An optimal therapeutic regimen against primary CMV salivary-gland infection has not yet been developed. We used a murine CMV (MCMV) model system to assess the ability of combined thymic humoral factor THF-gamma 2 immunotherapy and ganciclovir (GCV) antiviral chemotherapy to eliminate detectable viral DNA from salivary glands of infected animals. Mice in different experimental groups were inoculated intraperitoneally with MCMV, treated, and then sacrificed either 2 weeks or 3 months later. To amplify and detect MCMV DNA in infected salivary-gland tissue, we developed a sensitive polymerase chain reaction (PCR) using a glycoprotein B gene primer pair that amplifies a 356 bp segment. During the acute phase of the infection, the detection of high titers of infectious virus in the salivary glands correlated with a strong PCR amplification signal. Although active virions could not be recovered from untreated animals 3 months after viral inoculation, the PCR assay detected a latent MCMV genome. Treatment with either GCV alone or THF-gamma 2 alone had little or no effect on the presence of MCMV DNA. By contrast, combined treatment with THF-gamma 2 and GCV significantly reduced the amount of salivary-gland MCMV DNA to below the limit of PCR detection. The results presented here, and experimental data from previous MCMV research in our laboratories, imply that elimination of the virus from the salivary glands could be due in part to THF-gamma 2 restoration of the various MCMV-suppressed, cell mediated immune-responses. Combining THF-gamma 2 immunotherapy and GCV antiviral chemotherapy may be an important step toward an effective therapeutic regimen that has the potential to prevent the establishment of viral latency ensuing from primary MCMV salivary-gland infection.
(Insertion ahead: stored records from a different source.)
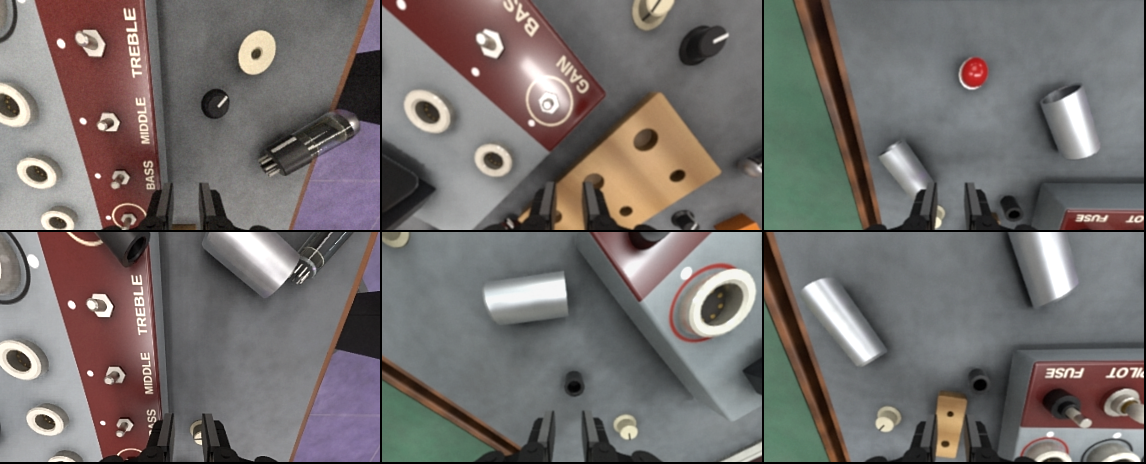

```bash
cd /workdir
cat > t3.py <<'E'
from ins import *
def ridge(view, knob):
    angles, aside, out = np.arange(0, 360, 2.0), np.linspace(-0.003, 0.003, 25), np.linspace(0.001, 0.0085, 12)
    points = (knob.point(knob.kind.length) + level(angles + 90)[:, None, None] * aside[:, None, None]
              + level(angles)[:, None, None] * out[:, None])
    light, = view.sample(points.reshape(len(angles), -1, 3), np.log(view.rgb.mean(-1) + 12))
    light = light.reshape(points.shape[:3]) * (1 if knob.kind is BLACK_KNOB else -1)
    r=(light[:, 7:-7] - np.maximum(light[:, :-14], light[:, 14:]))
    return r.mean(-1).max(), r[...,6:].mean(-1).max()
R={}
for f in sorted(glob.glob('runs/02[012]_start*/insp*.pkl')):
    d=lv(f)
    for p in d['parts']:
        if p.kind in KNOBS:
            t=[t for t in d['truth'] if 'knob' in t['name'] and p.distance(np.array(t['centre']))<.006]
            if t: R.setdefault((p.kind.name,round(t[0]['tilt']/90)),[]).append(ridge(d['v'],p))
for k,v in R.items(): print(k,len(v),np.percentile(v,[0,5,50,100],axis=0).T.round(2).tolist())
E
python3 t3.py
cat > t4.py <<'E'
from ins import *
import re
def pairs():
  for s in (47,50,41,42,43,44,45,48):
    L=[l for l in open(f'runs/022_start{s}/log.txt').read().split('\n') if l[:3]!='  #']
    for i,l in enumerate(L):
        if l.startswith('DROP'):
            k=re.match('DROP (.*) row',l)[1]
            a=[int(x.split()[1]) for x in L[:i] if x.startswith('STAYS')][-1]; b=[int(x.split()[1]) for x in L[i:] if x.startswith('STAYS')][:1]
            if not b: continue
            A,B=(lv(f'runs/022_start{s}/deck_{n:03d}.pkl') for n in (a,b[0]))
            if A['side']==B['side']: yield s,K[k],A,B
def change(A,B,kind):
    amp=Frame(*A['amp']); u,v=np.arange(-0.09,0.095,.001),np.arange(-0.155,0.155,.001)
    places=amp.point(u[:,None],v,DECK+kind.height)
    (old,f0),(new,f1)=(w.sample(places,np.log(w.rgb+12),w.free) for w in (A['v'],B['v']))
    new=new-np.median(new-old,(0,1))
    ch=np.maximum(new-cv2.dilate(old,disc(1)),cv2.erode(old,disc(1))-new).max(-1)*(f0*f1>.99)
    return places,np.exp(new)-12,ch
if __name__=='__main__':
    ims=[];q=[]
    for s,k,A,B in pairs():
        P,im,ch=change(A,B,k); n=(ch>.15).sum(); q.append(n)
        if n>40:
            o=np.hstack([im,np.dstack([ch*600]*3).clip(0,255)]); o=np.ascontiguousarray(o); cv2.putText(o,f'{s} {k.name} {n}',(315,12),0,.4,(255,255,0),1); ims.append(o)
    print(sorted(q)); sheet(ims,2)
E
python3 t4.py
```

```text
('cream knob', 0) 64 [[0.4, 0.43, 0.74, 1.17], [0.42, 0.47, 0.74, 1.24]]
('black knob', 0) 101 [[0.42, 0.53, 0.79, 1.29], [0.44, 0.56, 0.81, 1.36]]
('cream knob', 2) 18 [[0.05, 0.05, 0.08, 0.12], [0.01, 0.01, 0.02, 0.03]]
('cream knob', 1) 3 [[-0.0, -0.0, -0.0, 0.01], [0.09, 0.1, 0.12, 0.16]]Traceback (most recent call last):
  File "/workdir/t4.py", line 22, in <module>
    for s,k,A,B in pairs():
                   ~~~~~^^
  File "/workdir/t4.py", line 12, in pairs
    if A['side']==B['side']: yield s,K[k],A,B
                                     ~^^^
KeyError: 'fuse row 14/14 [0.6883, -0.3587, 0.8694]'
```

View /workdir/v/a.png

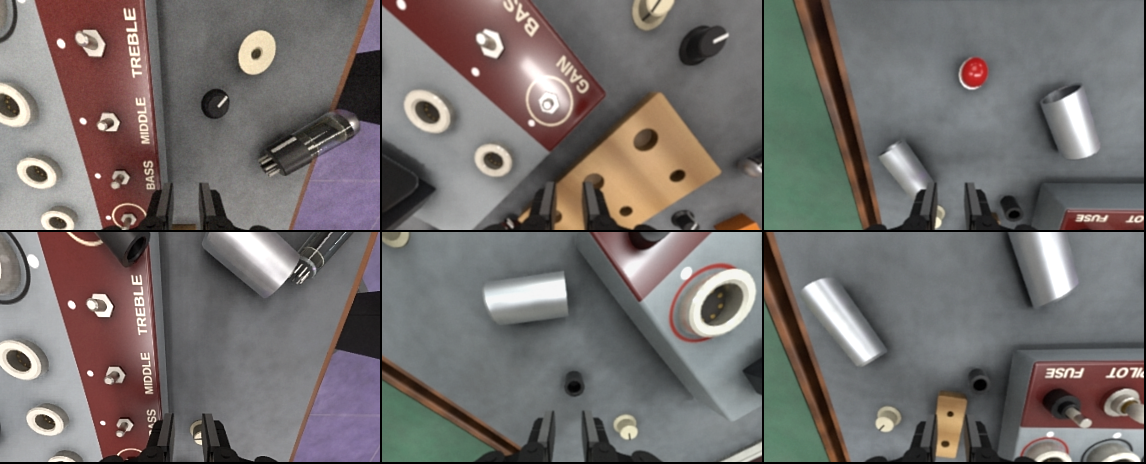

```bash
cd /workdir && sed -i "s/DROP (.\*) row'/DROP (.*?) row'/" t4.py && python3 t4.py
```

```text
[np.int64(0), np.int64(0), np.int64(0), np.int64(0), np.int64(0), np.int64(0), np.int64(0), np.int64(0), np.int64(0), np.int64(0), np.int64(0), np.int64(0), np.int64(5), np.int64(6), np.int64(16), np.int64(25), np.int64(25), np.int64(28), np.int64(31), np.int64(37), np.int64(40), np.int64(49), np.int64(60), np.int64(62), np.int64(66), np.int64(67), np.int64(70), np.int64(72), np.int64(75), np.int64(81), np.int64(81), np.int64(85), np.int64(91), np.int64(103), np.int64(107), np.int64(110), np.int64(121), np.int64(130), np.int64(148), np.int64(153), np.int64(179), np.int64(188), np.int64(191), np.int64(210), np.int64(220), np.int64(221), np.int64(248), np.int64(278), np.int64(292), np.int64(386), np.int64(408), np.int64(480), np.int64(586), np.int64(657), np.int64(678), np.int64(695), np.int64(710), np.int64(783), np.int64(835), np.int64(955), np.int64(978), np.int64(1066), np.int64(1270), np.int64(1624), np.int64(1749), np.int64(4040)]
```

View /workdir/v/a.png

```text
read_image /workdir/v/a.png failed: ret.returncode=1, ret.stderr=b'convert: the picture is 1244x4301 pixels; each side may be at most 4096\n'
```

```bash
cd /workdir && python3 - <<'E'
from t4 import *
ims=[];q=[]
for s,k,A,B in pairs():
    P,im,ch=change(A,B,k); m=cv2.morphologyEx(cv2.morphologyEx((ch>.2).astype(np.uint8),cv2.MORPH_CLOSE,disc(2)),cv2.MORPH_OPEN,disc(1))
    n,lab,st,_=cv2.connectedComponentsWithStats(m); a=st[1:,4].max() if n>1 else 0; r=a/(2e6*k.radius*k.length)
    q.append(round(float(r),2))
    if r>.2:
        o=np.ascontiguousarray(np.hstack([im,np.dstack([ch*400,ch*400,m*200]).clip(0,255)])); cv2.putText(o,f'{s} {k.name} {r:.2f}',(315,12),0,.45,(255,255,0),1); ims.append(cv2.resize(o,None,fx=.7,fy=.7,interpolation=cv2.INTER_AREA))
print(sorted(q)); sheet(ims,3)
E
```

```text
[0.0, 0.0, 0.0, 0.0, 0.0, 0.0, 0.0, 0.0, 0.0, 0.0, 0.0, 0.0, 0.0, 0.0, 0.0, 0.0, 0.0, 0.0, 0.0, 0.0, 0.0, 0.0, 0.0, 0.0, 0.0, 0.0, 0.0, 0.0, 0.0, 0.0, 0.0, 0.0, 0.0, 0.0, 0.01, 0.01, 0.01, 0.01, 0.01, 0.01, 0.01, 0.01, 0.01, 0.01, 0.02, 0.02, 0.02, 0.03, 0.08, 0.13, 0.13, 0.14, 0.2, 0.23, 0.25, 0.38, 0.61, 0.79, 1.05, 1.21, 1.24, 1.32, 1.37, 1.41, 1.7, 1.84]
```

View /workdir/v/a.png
Thymic humoral factor, THF-γ2, enhances immunotherapy of murine cytomegalovirus (MCMV) infection by both CD4+ and CD8+ immune T cells

Infection of mice with murine cytomegalovirus (CMV) presents a model for the study of the role of the immune system in the pathogenesis of human CMV. The contribution of the different spleen cell subsets in conferring curative immunocytotherapy to fatally MCMV-infected immunosuppressed mice was assessed using adoptive immunotherapy. It was found that the efficacy of passively transferred immune spleen cells is dose dependent and that the therapeutic effect can be enhanced considerably by treating donor mice with thymic humoral factor (THF-gamma 2). Polymerase chain reaction (PCR) of the donor spleen population was negative, indicating that no MCMV-DNA was transferred with the immune cells. Analysis of the donor mice after THF-gamma 2 treatment showed increased levels of CMV-neutralizing antibodies, while enhancement of natural killer (NK) activity was transient and lasted only during the early phase of the infection. FACS analysis demonstrated that treatment with THF-gamma 2 restored the size of both cell subsets CD4+ and CD8+ that were decreased following MCMV infection. It is shown that both CD4+ and CD8+ T-cell subsets participate in controlling the development of the fatal disease in MCMV-infected immunosuppressed recipients. It is suggested that the enhancement of the immunocompetence of both populations of spleen cells from treated donors is mediated in part by the restoration of Interleukin-2 (IL-2) production by THF-gamma 2.